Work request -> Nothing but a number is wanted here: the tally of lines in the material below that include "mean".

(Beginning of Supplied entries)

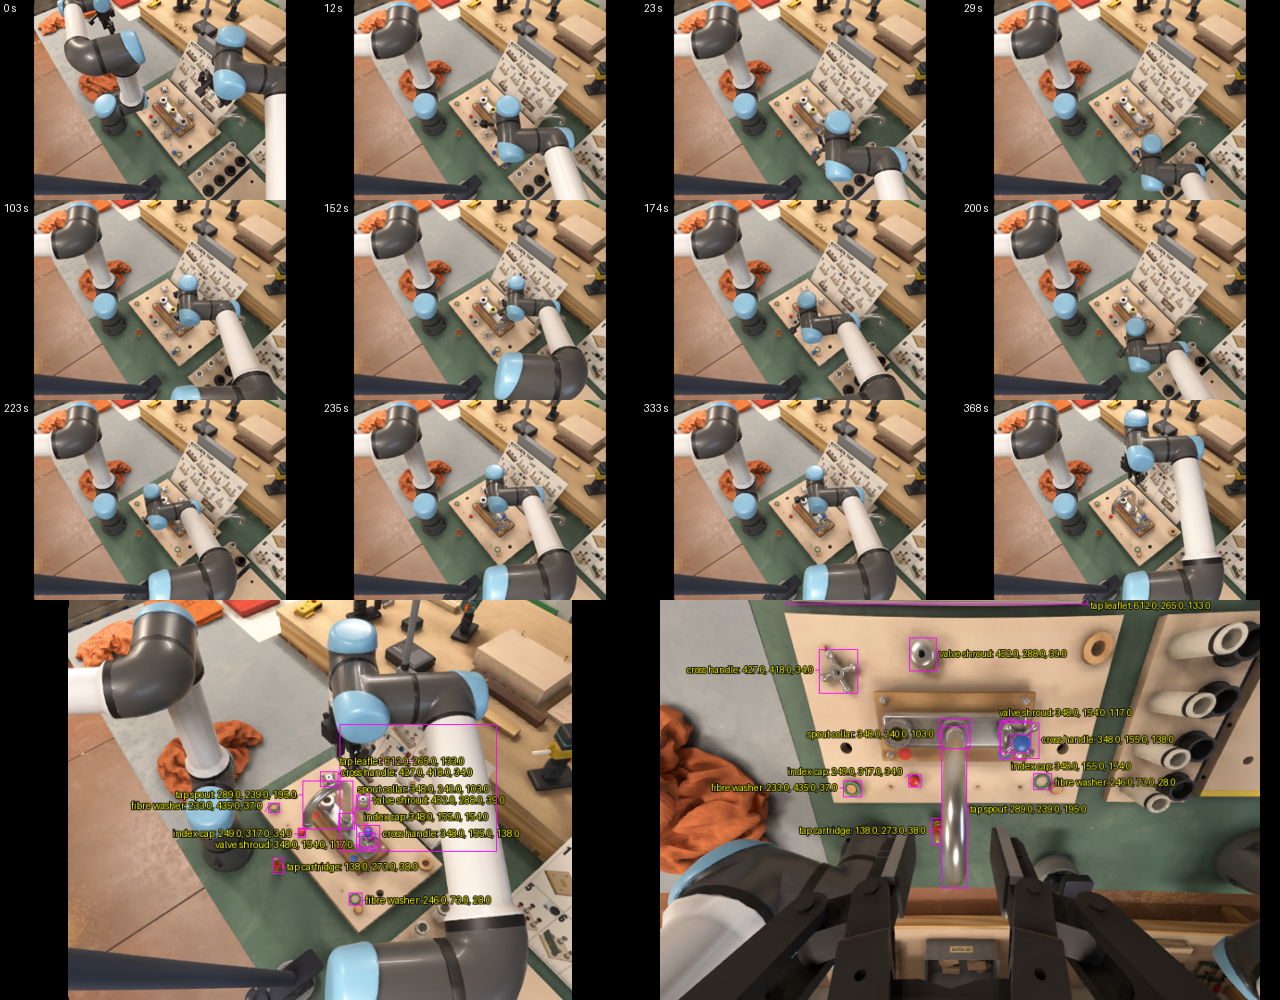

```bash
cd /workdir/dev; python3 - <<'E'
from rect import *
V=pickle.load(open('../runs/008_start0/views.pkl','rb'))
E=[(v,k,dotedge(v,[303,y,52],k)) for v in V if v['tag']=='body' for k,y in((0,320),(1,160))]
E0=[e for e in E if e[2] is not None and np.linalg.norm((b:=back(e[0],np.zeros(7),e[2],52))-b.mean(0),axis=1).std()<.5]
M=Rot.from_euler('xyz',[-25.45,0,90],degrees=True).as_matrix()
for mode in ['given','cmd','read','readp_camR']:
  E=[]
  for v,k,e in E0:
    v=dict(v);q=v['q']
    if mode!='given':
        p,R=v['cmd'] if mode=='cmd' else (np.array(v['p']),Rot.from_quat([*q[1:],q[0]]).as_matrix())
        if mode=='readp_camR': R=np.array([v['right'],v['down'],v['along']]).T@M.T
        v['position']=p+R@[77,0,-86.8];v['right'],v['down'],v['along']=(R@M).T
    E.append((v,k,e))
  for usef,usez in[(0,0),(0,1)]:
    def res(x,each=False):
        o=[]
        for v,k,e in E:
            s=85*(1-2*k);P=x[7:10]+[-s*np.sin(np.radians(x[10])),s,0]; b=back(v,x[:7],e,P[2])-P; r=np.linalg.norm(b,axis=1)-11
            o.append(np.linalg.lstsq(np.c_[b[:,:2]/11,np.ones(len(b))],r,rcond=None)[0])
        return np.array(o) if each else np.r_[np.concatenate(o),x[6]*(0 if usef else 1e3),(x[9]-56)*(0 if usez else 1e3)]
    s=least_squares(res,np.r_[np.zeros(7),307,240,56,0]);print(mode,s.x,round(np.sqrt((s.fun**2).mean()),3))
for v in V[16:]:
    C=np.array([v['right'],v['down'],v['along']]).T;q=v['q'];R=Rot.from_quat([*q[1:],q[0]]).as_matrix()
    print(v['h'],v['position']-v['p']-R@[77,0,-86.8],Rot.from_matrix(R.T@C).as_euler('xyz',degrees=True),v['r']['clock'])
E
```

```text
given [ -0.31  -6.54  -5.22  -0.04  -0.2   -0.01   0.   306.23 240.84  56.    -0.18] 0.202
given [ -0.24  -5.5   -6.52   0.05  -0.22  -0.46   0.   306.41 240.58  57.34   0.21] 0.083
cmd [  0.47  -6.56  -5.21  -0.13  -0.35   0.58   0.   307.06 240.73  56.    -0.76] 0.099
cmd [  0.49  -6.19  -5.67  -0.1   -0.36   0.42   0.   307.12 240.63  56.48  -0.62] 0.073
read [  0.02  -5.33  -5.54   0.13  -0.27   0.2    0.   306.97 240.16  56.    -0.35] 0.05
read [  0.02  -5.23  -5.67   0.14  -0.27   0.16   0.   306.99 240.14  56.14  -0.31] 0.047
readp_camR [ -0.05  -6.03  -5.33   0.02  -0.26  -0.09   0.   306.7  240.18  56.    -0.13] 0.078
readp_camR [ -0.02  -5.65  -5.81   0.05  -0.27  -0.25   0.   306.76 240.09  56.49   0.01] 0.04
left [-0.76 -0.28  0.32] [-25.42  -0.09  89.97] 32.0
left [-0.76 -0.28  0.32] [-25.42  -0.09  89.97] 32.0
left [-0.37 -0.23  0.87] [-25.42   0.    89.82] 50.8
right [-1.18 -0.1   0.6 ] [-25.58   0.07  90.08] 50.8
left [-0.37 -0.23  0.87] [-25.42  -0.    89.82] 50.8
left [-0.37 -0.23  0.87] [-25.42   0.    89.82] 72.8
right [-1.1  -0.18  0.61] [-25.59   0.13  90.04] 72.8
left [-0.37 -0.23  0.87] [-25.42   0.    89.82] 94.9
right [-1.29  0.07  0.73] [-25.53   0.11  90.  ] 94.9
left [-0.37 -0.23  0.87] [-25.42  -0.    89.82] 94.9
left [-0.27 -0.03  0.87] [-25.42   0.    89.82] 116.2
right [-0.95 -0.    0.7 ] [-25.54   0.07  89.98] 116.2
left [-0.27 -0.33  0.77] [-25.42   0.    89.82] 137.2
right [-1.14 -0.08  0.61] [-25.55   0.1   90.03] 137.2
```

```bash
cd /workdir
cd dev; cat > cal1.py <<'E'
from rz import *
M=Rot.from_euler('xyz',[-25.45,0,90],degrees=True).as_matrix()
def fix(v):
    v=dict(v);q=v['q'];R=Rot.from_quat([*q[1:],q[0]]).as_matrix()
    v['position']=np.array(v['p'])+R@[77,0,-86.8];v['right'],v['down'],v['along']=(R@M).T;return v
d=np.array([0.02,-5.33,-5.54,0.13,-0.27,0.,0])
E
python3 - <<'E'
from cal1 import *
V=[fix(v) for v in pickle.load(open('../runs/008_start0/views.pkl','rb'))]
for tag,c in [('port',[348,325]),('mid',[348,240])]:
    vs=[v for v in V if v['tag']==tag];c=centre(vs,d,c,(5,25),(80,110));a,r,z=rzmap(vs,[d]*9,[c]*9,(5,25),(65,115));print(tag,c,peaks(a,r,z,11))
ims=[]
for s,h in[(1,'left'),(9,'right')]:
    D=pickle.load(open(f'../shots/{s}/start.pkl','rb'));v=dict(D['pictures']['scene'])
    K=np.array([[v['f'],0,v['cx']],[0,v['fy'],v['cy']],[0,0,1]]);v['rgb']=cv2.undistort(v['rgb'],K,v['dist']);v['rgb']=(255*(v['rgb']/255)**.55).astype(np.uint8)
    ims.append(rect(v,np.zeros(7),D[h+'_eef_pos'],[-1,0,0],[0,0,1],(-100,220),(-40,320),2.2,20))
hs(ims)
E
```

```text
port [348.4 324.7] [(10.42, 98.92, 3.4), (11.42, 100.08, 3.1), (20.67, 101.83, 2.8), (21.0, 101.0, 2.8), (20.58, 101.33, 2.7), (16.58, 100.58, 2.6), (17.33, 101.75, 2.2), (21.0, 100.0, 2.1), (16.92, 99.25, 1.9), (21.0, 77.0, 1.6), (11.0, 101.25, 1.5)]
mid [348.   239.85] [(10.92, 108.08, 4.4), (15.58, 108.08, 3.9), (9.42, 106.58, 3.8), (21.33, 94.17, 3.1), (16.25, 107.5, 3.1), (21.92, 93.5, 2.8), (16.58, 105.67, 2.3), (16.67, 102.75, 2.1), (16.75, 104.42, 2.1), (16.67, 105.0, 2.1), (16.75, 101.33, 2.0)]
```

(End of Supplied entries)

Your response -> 2